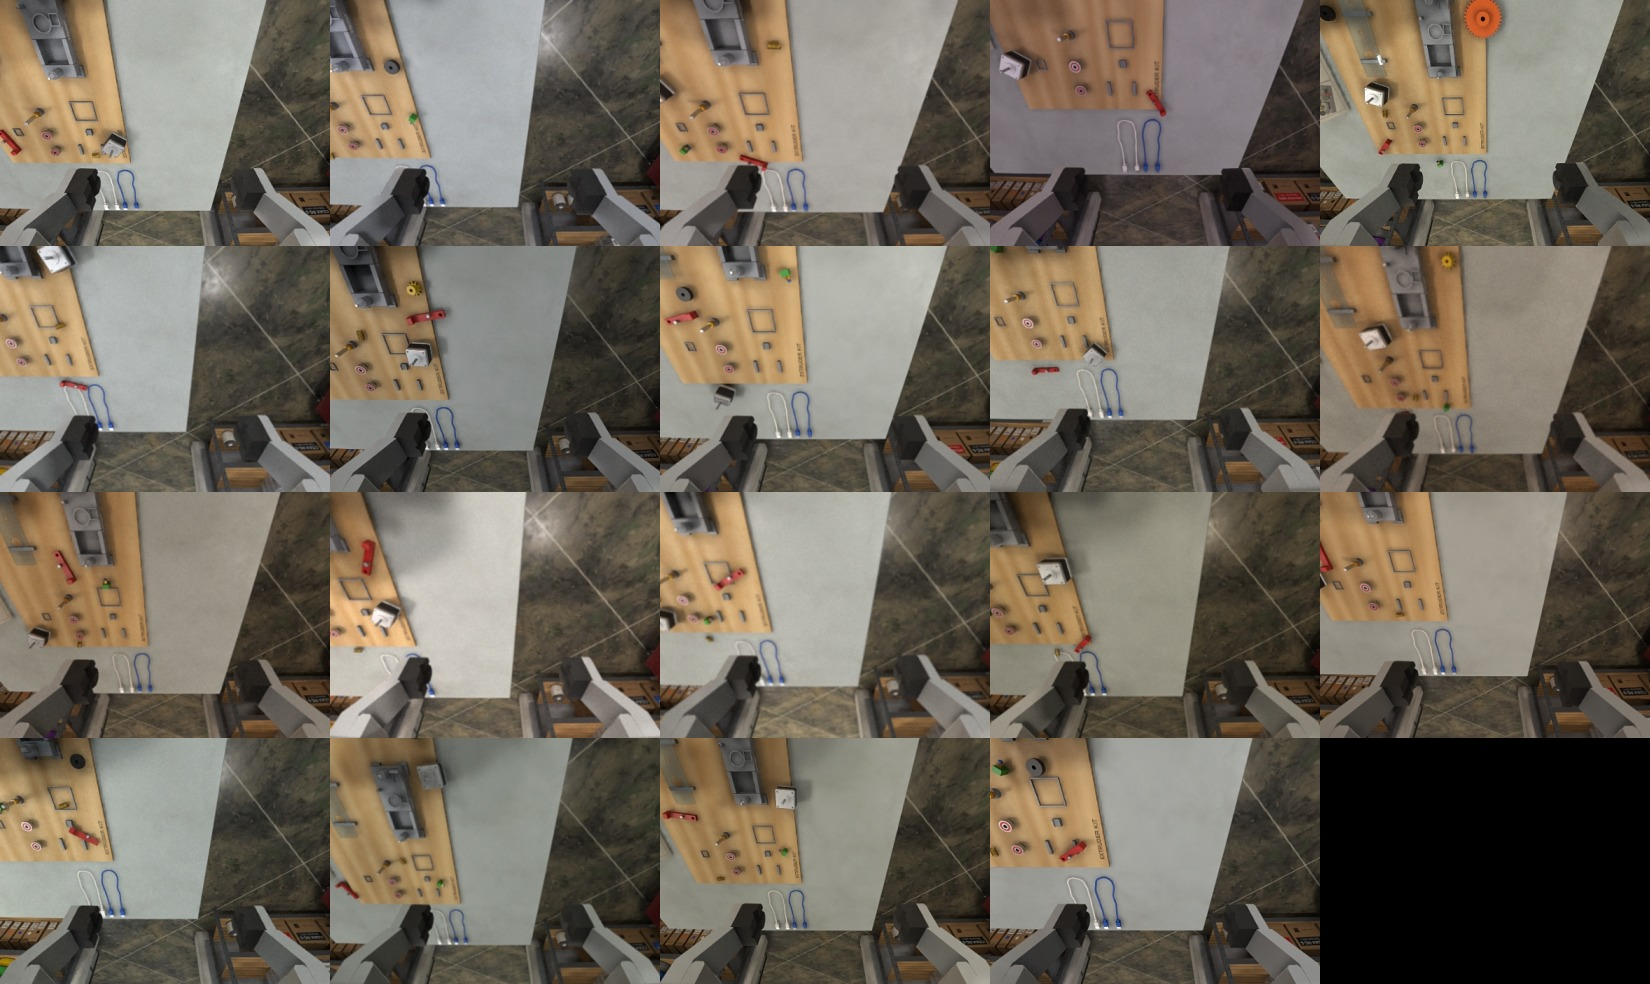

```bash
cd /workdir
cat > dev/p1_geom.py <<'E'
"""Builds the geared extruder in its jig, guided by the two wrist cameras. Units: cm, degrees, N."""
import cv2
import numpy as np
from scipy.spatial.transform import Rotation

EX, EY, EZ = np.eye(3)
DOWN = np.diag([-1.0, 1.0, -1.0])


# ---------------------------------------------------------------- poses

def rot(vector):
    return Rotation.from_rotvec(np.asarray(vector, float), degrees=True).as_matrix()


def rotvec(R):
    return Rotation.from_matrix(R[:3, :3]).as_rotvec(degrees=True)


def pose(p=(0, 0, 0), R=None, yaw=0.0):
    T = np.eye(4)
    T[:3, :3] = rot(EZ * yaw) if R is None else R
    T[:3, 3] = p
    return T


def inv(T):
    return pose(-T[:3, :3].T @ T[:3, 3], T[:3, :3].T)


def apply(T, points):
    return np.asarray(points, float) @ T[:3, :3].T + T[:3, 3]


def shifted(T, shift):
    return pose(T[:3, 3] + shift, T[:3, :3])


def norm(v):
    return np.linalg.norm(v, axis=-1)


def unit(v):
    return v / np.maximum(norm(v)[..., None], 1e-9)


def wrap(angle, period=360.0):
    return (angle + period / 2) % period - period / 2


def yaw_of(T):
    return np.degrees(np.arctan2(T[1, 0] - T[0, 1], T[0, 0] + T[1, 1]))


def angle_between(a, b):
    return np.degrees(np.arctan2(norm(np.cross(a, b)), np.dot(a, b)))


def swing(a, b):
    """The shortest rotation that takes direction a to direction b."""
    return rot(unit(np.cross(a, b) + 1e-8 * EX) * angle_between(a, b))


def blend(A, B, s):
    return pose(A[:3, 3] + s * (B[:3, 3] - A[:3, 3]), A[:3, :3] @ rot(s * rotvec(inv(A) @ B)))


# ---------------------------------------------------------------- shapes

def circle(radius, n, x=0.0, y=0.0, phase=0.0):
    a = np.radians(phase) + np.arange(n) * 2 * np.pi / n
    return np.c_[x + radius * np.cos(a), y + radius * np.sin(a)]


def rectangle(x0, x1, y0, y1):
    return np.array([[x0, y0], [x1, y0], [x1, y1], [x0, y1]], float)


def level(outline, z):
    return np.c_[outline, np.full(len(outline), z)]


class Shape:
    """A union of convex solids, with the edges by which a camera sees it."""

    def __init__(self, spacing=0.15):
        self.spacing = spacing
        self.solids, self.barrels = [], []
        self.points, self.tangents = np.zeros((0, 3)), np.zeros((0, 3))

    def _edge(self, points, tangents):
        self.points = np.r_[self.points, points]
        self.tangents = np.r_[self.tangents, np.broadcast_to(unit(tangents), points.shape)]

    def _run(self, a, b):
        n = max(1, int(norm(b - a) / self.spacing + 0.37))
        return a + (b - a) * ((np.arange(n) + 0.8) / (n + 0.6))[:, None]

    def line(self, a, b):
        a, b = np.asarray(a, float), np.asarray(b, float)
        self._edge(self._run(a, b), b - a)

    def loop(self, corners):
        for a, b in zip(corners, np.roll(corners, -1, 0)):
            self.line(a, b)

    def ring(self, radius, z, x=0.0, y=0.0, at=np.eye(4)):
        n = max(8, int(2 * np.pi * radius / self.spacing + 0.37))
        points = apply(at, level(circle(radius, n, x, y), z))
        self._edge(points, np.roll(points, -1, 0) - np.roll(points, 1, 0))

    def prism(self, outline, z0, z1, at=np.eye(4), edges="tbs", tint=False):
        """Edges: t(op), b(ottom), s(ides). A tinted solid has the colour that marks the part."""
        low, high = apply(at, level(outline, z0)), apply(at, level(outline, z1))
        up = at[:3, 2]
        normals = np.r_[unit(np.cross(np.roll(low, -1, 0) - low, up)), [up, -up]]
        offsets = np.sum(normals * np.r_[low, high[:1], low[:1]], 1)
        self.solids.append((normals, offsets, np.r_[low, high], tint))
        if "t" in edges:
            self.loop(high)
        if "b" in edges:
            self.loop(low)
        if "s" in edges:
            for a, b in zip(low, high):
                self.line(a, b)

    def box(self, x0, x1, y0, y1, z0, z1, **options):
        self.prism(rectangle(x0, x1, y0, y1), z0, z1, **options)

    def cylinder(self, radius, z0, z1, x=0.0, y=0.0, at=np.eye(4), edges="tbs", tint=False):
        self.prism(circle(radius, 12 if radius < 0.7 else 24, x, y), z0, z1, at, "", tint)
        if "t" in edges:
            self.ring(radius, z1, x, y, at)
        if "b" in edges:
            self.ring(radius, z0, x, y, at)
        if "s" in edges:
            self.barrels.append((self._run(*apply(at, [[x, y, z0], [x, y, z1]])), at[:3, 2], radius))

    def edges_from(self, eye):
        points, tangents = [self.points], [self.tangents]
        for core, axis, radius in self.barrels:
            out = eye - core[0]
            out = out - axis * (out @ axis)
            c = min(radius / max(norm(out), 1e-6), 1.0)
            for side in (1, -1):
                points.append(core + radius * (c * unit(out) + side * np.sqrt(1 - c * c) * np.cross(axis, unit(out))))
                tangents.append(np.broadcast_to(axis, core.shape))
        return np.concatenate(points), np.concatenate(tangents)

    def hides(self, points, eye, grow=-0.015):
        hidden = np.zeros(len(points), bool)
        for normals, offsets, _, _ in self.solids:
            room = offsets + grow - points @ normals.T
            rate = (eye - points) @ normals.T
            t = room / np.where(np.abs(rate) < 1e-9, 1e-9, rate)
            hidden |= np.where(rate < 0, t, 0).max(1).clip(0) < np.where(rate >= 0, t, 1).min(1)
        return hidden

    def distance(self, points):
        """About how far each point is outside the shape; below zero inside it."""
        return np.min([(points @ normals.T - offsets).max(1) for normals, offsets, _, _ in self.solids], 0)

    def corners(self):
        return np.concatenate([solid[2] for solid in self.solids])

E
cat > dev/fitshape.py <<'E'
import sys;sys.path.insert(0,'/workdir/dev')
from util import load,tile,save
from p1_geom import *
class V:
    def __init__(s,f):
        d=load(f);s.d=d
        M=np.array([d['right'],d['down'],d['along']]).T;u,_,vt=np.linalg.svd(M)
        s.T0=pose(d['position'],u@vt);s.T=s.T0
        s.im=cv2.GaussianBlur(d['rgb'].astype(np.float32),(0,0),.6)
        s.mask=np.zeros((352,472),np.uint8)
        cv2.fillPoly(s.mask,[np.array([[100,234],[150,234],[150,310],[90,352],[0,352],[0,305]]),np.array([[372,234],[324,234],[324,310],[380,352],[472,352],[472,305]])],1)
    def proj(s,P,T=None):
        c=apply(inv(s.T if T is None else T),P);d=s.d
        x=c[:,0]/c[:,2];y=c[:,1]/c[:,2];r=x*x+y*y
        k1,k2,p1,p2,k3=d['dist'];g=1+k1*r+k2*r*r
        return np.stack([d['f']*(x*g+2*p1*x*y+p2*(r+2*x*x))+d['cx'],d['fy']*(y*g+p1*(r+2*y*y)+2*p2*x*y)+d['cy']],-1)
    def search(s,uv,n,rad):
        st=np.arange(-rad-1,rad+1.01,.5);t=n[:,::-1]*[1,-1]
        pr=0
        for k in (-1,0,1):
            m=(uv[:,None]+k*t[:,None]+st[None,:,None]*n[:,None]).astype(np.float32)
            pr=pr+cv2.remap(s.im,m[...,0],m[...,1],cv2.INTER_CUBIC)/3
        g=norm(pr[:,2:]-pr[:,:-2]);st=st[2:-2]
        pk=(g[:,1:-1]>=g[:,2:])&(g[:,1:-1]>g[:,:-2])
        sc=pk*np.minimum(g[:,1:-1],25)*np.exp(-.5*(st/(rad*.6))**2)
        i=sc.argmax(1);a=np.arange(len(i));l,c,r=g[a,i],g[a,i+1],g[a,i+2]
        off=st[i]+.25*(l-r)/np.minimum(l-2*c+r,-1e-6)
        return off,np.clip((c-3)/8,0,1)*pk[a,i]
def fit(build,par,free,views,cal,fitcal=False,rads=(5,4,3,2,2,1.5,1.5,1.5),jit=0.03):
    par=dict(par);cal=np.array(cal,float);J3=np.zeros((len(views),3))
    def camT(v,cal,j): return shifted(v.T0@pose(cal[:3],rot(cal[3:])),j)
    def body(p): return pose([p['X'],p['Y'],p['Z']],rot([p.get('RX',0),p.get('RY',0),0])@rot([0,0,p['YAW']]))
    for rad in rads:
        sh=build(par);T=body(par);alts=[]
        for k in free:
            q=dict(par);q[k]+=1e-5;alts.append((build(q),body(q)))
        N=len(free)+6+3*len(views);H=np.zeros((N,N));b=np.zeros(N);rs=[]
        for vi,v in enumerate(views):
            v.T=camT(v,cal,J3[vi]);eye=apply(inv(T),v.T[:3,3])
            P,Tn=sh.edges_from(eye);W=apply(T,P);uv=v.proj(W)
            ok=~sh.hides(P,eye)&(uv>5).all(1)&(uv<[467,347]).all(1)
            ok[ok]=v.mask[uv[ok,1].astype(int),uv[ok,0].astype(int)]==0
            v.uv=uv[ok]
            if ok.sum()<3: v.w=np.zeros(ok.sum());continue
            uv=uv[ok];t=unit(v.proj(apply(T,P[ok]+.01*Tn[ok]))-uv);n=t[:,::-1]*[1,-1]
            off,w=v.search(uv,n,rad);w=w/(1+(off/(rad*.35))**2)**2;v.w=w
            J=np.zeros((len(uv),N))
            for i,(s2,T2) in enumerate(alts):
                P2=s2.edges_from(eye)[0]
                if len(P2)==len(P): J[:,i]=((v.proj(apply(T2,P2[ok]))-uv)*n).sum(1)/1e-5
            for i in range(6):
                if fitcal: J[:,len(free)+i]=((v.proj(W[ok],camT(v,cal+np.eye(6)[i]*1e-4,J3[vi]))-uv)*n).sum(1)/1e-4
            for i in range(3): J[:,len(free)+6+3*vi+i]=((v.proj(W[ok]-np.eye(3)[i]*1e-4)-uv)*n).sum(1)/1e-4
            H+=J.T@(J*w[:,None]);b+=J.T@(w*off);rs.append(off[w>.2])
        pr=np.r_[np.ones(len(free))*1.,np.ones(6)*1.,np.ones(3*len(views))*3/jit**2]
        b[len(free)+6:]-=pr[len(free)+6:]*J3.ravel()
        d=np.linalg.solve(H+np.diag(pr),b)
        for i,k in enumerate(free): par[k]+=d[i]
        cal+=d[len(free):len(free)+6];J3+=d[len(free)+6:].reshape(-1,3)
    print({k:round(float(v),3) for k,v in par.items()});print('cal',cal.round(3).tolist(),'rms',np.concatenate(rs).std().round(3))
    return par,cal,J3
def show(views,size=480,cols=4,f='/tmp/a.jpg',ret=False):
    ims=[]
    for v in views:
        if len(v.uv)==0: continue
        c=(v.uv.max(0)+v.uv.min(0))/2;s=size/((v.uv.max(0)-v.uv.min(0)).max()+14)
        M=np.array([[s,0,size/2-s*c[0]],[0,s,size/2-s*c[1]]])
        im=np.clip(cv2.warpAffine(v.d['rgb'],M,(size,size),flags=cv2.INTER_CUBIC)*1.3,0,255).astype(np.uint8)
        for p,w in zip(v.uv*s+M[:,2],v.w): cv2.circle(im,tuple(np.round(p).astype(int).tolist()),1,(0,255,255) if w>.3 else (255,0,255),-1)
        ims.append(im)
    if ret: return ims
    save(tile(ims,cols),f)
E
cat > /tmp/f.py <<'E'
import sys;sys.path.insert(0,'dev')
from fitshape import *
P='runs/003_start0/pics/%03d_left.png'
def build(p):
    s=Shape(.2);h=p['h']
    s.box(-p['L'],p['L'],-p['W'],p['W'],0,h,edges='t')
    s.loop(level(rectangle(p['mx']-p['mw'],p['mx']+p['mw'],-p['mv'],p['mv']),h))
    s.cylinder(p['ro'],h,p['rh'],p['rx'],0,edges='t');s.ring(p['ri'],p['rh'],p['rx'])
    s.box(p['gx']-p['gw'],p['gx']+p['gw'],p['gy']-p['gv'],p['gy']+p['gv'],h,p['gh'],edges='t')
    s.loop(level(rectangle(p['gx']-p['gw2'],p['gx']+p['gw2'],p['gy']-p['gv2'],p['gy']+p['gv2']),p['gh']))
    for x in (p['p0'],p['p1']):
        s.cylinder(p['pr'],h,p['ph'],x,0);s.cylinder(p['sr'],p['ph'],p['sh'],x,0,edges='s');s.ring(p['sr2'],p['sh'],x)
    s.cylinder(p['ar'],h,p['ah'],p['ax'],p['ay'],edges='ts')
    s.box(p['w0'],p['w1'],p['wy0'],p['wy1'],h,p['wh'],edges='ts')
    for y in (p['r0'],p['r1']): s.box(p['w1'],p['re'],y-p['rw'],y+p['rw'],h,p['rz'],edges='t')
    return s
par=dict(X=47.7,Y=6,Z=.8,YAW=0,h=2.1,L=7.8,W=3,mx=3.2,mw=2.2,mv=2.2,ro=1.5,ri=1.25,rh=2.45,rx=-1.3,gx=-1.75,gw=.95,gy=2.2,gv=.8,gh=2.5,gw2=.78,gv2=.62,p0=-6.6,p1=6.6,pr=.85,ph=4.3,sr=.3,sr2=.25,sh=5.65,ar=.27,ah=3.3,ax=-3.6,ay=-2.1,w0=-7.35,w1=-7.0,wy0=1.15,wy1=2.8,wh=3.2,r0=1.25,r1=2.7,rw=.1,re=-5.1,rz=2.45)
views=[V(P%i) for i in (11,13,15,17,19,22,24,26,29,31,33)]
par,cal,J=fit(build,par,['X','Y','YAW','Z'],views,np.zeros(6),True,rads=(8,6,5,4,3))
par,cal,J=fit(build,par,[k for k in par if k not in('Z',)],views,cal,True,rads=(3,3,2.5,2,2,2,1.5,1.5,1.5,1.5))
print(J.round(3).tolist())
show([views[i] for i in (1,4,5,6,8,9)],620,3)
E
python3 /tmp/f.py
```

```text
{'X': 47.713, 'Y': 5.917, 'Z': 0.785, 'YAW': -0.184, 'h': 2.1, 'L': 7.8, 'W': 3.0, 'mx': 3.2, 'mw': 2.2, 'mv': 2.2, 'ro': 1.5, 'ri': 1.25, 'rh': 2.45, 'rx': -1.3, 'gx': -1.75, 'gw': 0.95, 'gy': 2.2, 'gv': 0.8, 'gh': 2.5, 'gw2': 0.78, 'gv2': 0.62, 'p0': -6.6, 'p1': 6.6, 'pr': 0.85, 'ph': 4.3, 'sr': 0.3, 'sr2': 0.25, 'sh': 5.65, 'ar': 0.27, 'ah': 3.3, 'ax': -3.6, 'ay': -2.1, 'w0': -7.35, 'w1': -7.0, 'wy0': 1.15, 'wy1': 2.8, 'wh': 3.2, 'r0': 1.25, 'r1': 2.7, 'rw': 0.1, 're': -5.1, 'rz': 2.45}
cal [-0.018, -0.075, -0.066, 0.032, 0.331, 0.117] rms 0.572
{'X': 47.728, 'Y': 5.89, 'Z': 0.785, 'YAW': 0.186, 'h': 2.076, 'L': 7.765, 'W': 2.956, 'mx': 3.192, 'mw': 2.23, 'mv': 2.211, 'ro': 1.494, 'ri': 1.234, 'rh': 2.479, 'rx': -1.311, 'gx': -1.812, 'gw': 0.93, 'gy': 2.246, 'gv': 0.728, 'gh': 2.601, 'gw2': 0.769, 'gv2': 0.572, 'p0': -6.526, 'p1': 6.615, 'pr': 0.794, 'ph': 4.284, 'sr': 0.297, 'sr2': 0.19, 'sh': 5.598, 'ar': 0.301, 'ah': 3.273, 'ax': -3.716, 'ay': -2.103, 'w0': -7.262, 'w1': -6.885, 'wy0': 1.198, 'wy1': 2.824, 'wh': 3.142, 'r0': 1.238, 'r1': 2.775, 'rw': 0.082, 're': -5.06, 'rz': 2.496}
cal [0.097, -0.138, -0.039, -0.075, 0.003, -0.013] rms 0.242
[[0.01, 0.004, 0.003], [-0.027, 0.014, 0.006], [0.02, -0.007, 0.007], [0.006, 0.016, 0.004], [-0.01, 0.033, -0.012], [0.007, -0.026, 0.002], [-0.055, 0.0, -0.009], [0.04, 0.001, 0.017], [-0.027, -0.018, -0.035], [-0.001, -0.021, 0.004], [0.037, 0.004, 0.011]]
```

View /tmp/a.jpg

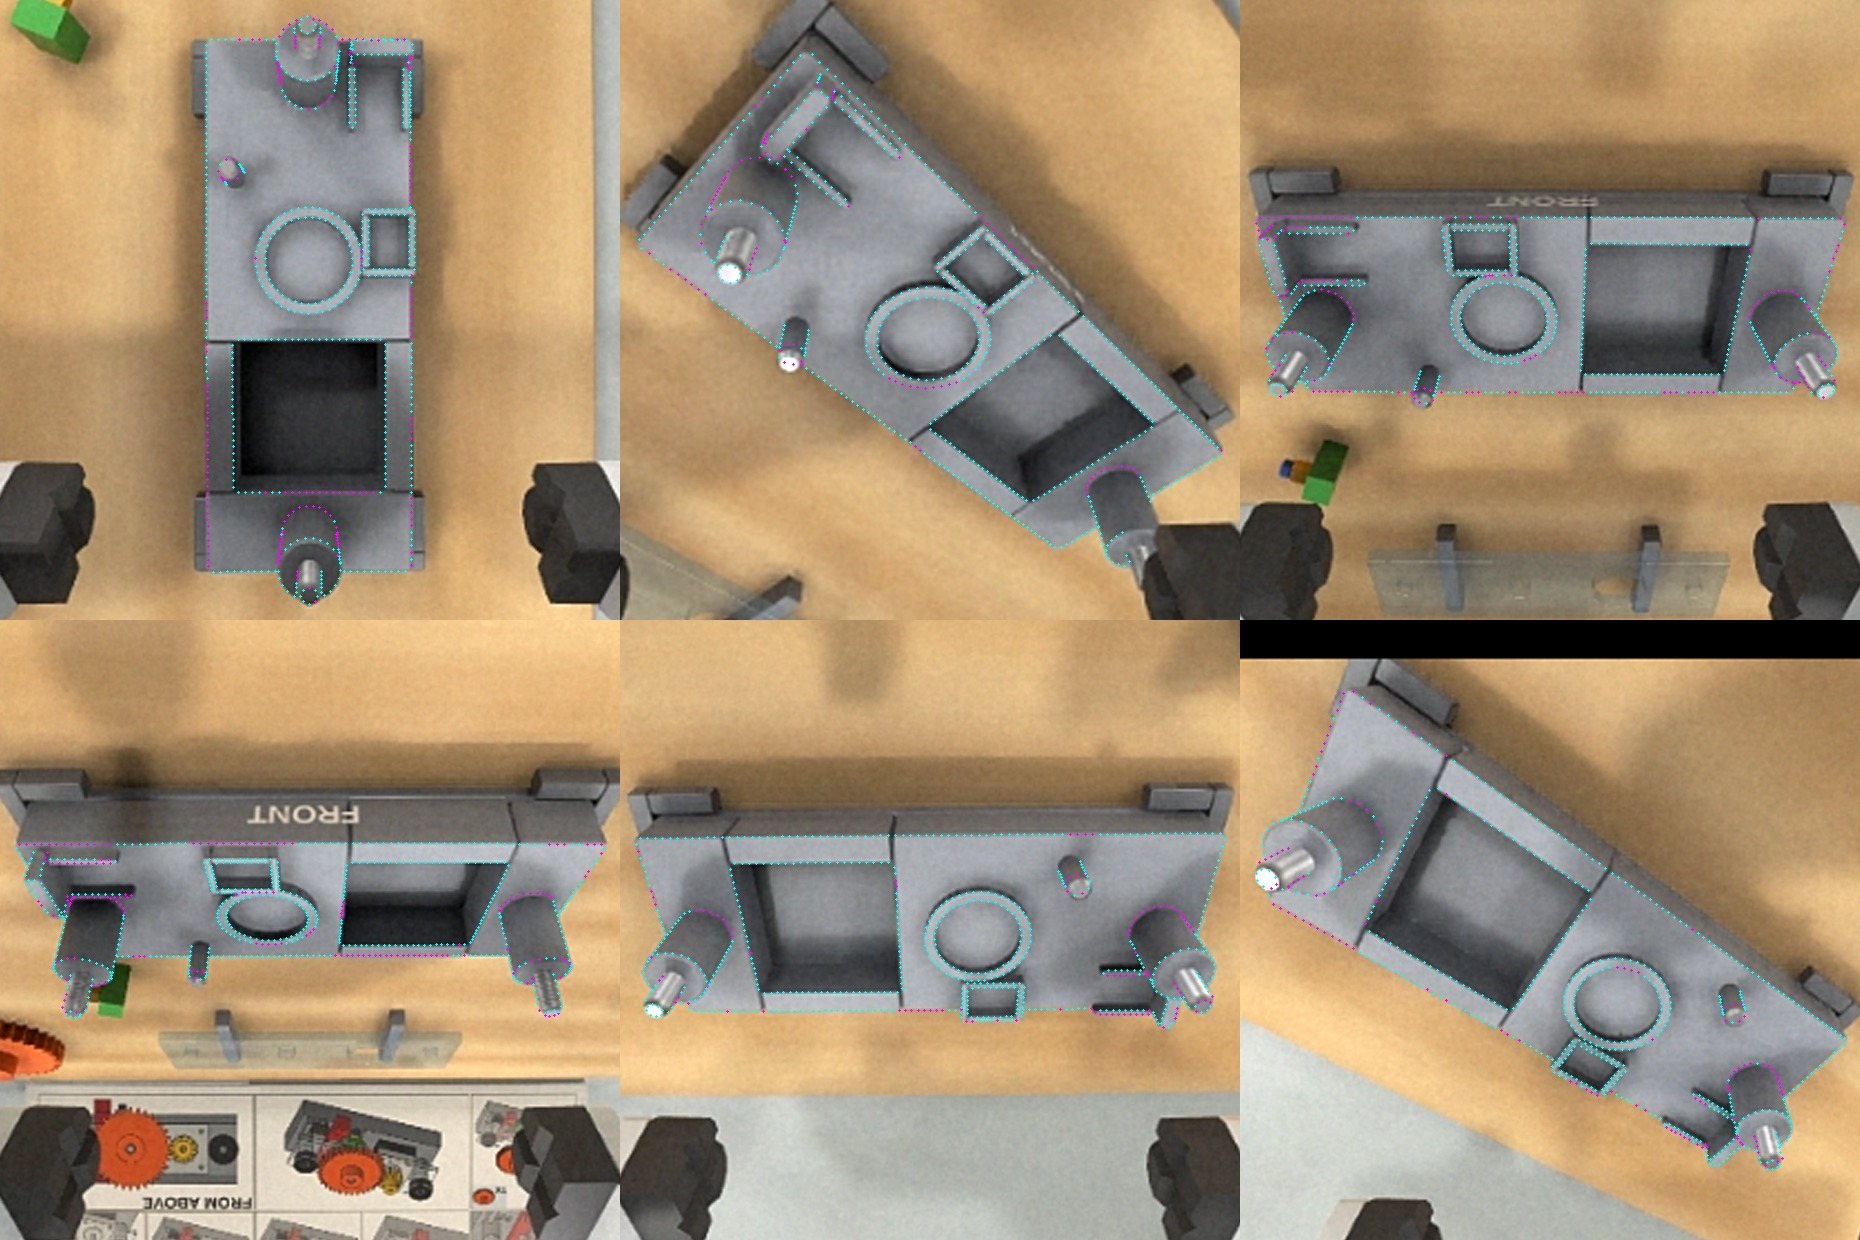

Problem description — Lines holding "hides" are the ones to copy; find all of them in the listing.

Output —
    def hides(self, points, eye, grow=-0.015):
            ok=~sh.hides(P,eye)&(uv>5).all(1)&(uv<[467,347]).all(1)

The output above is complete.